The topic of Malaysia’s 2023 Budget underwent a considerable revision, with special emphasis placed on SMEs, sustainability programmes, and technological progress. The Institute of Chartered Accountants in England and Wales (ICAEW) promotes the experience and technical proficiency of its members to formulate policies and strengthen economies on a global scale.
In order to achieve this, ICAEW members in Malaysia who set the strategic course for their businesses and the financial industry submitted their own viewpoints on the national budget.
As a professional organisation, motivated by its basic objectives, ICAEW works to develop resilient enterprises, economies, and communities while ensuring resources are handled responsibly and promoting equality, diversity, and fairness. This is very much in line with the Madani Budget.
Bonnie Tham, Chairperson of the ICAEW Member’s Society, Malaysian Chapter and Head of People and Support at BDO, said, “Budget 2023 is designed to try to ensure that businesses are prepared to ride digital and ESG waves post-pandemic.
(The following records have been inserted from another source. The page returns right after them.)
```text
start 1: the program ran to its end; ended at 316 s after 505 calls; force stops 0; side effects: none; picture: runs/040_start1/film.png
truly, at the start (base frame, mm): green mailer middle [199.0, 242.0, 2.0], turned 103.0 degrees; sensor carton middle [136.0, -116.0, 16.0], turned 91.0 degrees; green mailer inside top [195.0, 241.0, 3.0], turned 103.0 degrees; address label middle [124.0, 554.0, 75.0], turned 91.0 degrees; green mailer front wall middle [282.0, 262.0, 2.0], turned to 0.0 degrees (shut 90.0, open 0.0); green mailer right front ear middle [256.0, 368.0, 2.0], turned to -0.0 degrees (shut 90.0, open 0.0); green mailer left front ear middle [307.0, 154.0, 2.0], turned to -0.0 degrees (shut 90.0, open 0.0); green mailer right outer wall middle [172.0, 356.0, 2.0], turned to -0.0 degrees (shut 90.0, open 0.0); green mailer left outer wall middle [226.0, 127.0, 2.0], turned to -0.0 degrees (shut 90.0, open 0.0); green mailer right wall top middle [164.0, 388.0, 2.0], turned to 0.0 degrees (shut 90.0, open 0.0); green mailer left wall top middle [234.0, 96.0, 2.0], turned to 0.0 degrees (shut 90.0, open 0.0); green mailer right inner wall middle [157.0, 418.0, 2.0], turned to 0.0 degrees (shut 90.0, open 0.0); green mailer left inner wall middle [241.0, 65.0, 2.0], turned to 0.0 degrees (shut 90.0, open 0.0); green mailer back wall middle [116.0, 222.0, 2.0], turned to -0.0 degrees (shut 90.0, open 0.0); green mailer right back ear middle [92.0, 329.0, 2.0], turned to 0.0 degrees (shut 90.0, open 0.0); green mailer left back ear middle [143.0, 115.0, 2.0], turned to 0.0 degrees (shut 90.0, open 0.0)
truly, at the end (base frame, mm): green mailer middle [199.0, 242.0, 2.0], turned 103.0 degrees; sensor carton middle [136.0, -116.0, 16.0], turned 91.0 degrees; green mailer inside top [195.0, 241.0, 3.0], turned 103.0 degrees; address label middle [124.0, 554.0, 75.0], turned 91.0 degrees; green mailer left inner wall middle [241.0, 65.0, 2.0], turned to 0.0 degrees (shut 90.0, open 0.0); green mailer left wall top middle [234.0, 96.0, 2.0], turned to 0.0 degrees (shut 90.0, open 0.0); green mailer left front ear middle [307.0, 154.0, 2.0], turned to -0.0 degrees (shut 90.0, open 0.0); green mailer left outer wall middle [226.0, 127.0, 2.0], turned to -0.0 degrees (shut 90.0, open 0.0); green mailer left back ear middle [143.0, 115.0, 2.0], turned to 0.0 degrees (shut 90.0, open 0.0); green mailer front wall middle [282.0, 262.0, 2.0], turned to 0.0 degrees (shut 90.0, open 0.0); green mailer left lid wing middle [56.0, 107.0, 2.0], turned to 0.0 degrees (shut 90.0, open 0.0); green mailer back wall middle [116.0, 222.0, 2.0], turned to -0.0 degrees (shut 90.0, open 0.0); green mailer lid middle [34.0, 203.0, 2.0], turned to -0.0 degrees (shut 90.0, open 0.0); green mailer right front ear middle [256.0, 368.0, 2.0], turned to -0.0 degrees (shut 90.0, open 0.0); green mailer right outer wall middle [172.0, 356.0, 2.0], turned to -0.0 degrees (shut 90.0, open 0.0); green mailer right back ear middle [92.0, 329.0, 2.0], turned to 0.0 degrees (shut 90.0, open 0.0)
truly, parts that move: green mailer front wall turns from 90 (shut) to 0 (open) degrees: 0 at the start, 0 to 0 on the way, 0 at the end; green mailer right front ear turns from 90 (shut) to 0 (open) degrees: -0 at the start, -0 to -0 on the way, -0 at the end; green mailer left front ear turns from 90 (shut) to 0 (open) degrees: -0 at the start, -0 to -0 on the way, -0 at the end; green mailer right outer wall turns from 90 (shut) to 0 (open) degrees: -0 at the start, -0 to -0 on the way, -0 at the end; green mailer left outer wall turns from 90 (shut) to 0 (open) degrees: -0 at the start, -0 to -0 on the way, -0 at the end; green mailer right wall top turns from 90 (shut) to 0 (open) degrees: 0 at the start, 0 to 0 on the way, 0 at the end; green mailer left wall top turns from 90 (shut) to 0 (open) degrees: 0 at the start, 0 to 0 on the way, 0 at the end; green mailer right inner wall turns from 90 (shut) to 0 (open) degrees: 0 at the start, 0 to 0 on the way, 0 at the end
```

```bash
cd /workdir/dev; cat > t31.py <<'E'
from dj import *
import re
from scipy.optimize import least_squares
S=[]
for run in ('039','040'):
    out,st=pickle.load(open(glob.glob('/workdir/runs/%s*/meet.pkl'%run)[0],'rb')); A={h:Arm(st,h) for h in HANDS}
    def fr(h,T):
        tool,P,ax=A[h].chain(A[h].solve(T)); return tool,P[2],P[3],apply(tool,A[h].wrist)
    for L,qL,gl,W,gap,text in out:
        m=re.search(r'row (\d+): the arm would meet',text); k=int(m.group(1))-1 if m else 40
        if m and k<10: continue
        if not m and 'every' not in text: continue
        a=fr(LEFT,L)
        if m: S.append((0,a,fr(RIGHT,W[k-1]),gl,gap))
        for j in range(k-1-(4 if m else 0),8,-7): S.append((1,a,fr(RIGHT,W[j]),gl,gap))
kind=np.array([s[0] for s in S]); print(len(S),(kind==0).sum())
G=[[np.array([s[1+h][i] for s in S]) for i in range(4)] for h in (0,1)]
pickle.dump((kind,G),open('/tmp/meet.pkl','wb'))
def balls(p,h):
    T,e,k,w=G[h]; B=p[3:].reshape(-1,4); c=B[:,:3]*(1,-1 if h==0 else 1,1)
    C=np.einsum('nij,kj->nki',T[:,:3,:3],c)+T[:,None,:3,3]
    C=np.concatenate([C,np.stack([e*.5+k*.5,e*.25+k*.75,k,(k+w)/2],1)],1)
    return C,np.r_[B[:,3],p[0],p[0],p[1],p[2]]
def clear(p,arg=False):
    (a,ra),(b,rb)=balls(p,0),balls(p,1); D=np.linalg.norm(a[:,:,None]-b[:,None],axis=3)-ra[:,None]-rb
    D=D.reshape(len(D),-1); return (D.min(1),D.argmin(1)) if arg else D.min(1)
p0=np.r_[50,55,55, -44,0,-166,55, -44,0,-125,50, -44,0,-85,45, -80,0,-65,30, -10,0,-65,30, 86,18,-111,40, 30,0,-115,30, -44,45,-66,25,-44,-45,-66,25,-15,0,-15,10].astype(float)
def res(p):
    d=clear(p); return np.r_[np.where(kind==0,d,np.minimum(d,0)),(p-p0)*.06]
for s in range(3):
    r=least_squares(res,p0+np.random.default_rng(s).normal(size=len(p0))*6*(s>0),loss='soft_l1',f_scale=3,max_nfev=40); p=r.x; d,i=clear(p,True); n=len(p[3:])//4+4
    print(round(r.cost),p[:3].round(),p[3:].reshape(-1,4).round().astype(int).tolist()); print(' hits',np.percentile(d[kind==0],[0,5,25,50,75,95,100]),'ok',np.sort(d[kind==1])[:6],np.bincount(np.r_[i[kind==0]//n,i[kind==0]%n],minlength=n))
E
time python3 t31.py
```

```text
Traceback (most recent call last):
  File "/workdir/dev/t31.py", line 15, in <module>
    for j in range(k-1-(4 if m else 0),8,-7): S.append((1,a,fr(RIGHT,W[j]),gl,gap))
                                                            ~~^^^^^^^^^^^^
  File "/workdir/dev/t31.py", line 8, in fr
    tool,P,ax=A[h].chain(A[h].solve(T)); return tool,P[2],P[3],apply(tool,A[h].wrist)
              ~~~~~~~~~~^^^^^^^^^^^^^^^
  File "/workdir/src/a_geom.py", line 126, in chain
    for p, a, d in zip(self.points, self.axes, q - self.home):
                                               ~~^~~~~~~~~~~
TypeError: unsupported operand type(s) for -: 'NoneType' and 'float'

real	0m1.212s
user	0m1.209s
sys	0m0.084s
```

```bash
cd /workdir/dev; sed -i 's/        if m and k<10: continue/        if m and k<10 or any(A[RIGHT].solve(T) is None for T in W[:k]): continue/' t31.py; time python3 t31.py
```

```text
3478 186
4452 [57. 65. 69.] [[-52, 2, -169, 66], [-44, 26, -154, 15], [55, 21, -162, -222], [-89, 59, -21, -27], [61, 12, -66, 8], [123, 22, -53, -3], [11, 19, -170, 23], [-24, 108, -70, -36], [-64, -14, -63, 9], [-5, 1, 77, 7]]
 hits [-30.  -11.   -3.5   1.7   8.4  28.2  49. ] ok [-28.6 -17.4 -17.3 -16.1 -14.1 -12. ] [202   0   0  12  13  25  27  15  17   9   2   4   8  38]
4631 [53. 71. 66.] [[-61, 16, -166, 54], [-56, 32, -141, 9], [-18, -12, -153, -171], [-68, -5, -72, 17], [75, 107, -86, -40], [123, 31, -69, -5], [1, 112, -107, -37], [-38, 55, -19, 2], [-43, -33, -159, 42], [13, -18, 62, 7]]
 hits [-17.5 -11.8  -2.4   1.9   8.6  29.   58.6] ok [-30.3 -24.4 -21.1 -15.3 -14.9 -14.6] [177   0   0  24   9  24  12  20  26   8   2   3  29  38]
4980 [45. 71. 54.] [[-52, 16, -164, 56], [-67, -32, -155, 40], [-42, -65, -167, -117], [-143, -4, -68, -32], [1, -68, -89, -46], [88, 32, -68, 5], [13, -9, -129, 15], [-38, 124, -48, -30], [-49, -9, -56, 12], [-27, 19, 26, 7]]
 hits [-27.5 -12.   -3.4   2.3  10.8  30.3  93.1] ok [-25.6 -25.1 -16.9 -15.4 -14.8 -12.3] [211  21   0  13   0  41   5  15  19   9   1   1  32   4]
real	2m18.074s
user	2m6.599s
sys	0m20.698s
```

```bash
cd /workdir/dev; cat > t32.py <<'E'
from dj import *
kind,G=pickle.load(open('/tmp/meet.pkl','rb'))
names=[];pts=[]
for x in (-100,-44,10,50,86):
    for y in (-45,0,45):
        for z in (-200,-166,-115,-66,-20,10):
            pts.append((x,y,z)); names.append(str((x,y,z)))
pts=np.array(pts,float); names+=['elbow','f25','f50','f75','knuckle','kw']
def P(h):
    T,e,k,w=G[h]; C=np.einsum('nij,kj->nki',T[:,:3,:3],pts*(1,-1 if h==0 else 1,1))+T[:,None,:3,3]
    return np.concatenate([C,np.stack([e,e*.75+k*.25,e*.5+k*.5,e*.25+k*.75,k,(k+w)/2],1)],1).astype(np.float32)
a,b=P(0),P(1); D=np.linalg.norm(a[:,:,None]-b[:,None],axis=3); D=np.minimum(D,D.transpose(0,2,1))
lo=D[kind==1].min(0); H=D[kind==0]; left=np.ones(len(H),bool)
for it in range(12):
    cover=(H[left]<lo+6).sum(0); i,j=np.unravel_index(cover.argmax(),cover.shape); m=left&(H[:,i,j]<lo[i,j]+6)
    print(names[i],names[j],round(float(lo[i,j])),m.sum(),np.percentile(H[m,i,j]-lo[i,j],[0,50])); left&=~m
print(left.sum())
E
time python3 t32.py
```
“As Head of People and Support, I constantly see the need to upskill the workforce via programmes such as ICAEW’s Data Analytics and Sustainability certificates, which are key in today’s global market and will help drive organisational progress in an increasingly competitive business environment.”
Previous ICAEW council member David Lim Hun Soon, who sits on multiple listed corporate boards, said, “One of the key highlights of Budget 2023 was the reduction in the corporate tax rate for SMEs from 17% to 15% for the first RM150,000 of chargeable income. In conjunction with SME financing of almost RM10 billion by BNM and RM40 billion in loan facilities for micro-SMEs, the government is introducing various targeted measures to support the growth of SMEs post pandemic.”
On the personal tax front, Ralph Ratnaswamy, Principal Engagement Partner at MustaphaRaj Chartered Accountants said, “The T20 community will be impacted by the incremental increase in tax rates but the increase from a net effect position is minimal especially with the reduction of the lower bands.
“In general, considering that the T20 community benefits communally from significant government subsidies on fuel and electricity, it is only fair that this sector of society contributes further towards the betterment of the Rakyat in totality.”
“The reduction in the M40 category will result in further disposable income for these communities and with the cost of living increasing, it will assist them in the long run. This effect will also be felt in the business community with increases in disposable income resulting in a money multiplier effect that will spur spending and thus growth for SME’s servicing these sectors,” he added.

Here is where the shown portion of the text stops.